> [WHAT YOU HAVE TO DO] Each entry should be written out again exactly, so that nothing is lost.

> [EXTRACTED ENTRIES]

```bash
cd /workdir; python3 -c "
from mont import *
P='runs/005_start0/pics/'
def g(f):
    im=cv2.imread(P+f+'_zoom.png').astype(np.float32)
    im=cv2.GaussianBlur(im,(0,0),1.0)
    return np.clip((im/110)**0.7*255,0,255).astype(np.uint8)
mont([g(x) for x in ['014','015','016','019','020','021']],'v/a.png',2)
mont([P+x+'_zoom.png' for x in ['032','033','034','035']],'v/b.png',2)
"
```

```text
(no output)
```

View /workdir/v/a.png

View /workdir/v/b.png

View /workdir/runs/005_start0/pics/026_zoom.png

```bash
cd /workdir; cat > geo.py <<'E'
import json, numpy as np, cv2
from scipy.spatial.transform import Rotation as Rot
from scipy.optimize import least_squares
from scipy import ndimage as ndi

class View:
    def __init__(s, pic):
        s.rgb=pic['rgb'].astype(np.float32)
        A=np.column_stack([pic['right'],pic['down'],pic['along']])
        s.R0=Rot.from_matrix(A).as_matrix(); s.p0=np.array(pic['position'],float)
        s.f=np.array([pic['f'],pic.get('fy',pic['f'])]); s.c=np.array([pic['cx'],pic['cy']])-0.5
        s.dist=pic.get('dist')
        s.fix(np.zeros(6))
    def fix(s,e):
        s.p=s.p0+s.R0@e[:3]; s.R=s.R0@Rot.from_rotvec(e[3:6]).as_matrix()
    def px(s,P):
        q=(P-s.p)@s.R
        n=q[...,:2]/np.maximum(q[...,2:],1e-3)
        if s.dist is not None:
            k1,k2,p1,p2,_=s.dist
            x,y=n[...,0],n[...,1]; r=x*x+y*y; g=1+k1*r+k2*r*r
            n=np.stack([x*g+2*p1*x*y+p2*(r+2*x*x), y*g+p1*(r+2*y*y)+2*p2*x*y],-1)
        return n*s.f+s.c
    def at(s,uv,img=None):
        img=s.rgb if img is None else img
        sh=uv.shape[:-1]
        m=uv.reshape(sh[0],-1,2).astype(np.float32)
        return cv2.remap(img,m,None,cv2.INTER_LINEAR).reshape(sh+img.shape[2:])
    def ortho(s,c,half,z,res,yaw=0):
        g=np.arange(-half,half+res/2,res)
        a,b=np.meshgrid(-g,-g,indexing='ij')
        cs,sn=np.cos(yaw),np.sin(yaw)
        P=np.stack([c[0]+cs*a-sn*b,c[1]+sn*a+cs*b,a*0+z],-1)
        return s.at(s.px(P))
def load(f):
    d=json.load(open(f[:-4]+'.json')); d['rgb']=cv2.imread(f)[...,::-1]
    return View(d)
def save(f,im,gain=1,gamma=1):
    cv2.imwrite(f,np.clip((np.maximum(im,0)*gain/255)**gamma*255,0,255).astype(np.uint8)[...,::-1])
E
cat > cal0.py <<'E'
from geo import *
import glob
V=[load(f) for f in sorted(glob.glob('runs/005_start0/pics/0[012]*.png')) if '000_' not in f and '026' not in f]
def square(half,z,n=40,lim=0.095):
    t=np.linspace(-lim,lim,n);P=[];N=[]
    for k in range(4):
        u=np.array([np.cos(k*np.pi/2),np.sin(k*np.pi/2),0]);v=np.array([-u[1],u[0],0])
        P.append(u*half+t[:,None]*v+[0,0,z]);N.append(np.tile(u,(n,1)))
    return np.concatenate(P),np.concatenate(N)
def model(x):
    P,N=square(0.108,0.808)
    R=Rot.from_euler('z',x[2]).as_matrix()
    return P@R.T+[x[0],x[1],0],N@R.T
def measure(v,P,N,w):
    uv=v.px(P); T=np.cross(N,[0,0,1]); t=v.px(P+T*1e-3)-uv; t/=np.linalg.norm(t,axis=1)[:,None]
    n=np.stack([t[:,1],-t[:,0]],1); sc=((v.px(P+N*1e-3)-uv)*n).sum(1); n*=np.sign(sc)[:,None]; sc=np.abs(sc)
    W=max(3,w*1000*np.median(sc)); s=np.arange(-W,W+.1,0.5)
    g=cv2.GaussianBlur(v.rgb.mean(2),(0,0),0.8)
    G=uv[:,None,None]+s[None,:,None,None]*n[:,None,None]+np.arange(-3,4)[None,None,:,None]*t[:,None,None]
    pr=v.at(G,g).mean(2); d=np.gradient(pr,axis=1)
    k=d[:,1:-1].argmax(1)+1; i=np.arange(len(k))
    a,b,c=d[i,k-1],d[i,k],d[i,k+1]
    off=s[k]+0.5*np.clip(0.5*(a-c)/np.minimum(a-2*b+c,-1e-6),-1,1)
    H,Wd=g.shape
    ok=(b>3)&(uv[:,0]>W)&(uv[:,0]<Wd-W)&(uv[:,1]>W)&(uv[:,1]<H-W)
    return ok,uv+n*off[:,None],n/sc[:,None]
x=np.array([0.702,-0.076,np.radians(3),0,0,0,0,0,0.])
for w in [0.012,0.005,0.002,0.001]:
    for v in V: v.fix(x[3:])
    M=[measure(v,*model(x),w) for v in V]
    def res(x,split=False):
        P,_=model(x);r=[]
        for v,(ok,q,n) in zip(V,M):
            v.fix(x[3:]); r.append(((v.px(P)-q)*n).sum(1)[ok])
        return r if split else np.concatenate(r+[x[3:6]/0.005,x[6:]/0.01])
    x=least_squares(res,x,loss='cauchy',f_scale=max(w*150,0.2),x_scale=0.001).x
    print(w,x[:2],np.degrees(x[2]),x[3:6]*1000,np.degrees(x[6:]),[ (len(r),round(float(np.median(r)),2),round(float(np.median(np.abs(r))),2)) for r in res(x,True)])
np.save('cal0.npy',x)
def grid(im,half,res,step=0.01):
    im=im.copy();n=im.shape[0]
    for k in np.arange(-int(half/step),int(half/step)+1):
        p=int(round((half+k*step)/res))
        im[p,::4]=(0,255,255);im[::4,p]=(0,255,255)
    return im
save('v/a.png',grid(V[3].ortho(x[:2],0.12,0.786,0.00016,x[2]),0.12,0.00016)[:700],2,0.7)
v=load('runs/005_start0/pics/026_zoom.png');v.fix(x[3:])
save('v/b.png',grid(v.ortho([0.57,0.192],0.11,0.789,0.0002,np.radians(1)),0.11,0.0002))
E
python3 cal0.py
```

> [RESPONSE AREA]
```bash
cd /workdir; python3 -c "
from mont import *
P='runs/005_start0/pics/'
def g(f):
    im=cv2.imread(P+f+'_zoom.png').astype(np.float32)
    im=cv2.GaussianBlur(im,(0,0),1.0)
    return np.clip((im/110)**0.7*255,0,255).astype(np.uint8)
mont([g(x) for x in ['014','015','016','019','020','021']],'v/a.png',2)
mont([P+x+'_zoom.png' for x in ['032','033','034','035']],'v/b.png',2)
"
```

```text
(no output)
```

View /workdir/v/a.png

View /workdir/v/b.png

View /workdir/runs/005_start0/pics/026_zoom.png

```bash
cd /workdir; cat > geo.py <<'E'
import json, numpy as np, cv2
from scipy.spatial.transform import Rotation as Rot
from scipy.optimize import least_squares
from scipy import ndimage as ndi

class View:
    def __init__(s, pic):
        s.rgb=pic['rgb'].astype(np.float32)
        A=np.column_stack([pic['right'],pic['down'],pic['along']])
        s.R0=Rot.from_matrix(A).as_matrix(); s.p0=np.array(pic['position'],float)
        s.f=np.array([pic['f'],pic.get('fy',pic['f'])]); s.c=np.array([pic['cx'],pic['cy']])-0.5
        s.dist=pic.get('dist')
        s.fix(np.zeros(6))
    def fix(s,e):
        s.p=s.p0+s.R0@e[:3]; s.R=s.R0@Rot.from_rotvec(e[3:6]).as_matrix()
    def px(s,P):
        q=(P-s.p)@s.R
        n=q[...,:2]/np.maximum(q[...,2:],1e-3)
        if s.dist is not None:
            k1,k2,p1,p2,_=s.dist
            x,y=n[...,0],n[...,1]; r=x*x+y*y; g=1+k1*r+k2*r*r
            n=np.stack([x*g+2*p1*x*y+p2*(r+2*x*x), y*g+p1*(r+2*y*y)+2*p2*x*y],-1)
        return n*s.f+s.c
    def at(s,uv,img=None):
        img=s.rgb if img is None else img
        sh=uv.shape[:-1]
        m=uv.reshape(sh[0],-1,2).astype(np.float32)
        return cv2.remap(img,m,None,cv2.INTER_LINEAR).reshape(sh+img.shape[2:])
    def ortho(s,c,half,z,res,yaw=0):
        g=np.arange(-half,half+res/2,res)
        a,b=np.meshgrid(-g,-g,indexing='ij')
        cs,sn=np.cos(yaw),np.sin(yaw)
        P=np.stack([c[0]+cs*a-sn*b,c[1]+sn*a+cs*b,a*0+z],-1)
        return s.at(s.px(P))
def load(f):
    d=json.load(open(f[:-4]+'.json')); d['rgb']=cv2.imread(f)[...,::-1]
    return View(d)
def save(f,im,gain=1,gamma=1):
    cv2.imwrite(f,np.clip((np.maximum(im,0)*gain/255)**gamma*255,0,255).astype(np.uint8)[...,::-1])
E
cat > cal0.py <<'E'
from geo import *
import glob
V=[load(f) for f in sorted(glob.glob('runs/005_start0/pics/0[012]*.png')) if '000_' not in f and '026' not in f]
def square(half,z,n=40,lim=0.095):
    t=np.linspace(-lim,lim,n);P=[];N=[]
    for k in range(4):
        u=np.array([np.cos(k*np.pi/2),np.sin(k*np.pi/2),0]);v=np.array([-u[1],u[0],0])
        P.append(u*half+t[:,None]*v+[0,0,z]);N.append(np.tile(u,(n,1)))
    return np.concatenate(P),np.concatenate(N)
def model(x):
    P,N=square(0.108,0.808)
    R=Rot.from_euler('z',x[2]).as_matrix()
    return P@R.T+[x[0],x[1],0],N@R.T
def measure(v,P,N,w):
    uv=v.px(P); T=np.cross(N,[0,0,1]); t=v.px(P+T*1e-3)-uv; t/=np.linalg.norm(t,axis=1)[:,None]
    n=np.stack([t[:,1],-t[:,0]],1); sc=((v.px(P+N*1e-3)-uv)*n).sum(1); n*=np.sign(sc)[:,None]; sc=np.abs(sc)
    W=max(3,w*1000*np.median(sc)); s=np.arange(-W,W+.1,0.5)
    g=cv2.GaussianBlur(v.rgb.mean(2),(0,0),0.8)
    G=uv[:,None,None]+s[None,:,None,None]*n[:,None,None]+np.arange(-3,4)[None,None,:,None]*t[:,None,None]
    pr=v.at(G,g).mean(2); d=np.gradient(pr,axis=1)
    k=d[:,1:-1].argmax(1)+1; i=np.arange(len(k))
    a,b,c=d[i,k-1],d[i,k],d[i,k+1]
    off=s[k]+0.5*np.clip(0.5*(a-c)/np.minimum(a-2*b+c,-1e-6),-1,1)
    H,Wd=g.shape
    ok=(b>3)&(uv[:,0]>W)&(uv[:,0]<Wd-W)&(uv[:,1]>W)&(uv[:,1]<H-W)
    return ok,uv+n*off[:,None],n/sc[:,None]
x=np.array([0.702,-0.076,np.radians(3),0,0,0,0,0,0.])
for w in [0.012,0.005,0.002,0.001]:
    for v in V: v.fix(x[3:])
    M=[measure(v,*model(x),w) for v in V]
    def res(x,split=False):
        P,_=model(x);r=[]
        for v,(ok,q,n) in zip(V,M):
            v.fix(x[3:]); r.append(((v.px(P)-q)*n).sum(1)[ok])
        return r if split else np.concatenate(r+[x[3:6]/0.005,x[6:]/0.01])
    x=least_squares(res,x,loss='cauchy',f_scale=max(w*150,0.2),x_scale=0.001).x
    print(w,x[:2],np.degrees(x[2]),x[3:6]*1000,np.degrees(x[6:]),[ (len(r),round(float(np.median(r)),2),round(float(np.median(np.abs(r))),2)) for r in res(x,True)])
np.save('cal0.npy',x)
def grid(im,half,res,step=0.01):
    im=im.copy();n=im.shape[0]
    for k in np.arange(-int(half/step),int(half/step)+1):
        p=int(round((half+k*step)/res))
        im[p,::4]=(0,255,255);im[::4,p]=(0,255,255)
    return im
save('v/a.png',grid(V[3].ortho(x[:2],0.12,0.786,0.00016,x[2]),0.12,0.00016)[:700],2,0.7)
v=load('runs/005_start0/pics/026_zoom.png');v.fix(x[3:])
save('v/b.png',grid(v.ortho([0.57,0.192],0.11,0.789,0.0002,np.radians(1)),0.11,0.0002))
E
python3 cal0.py
```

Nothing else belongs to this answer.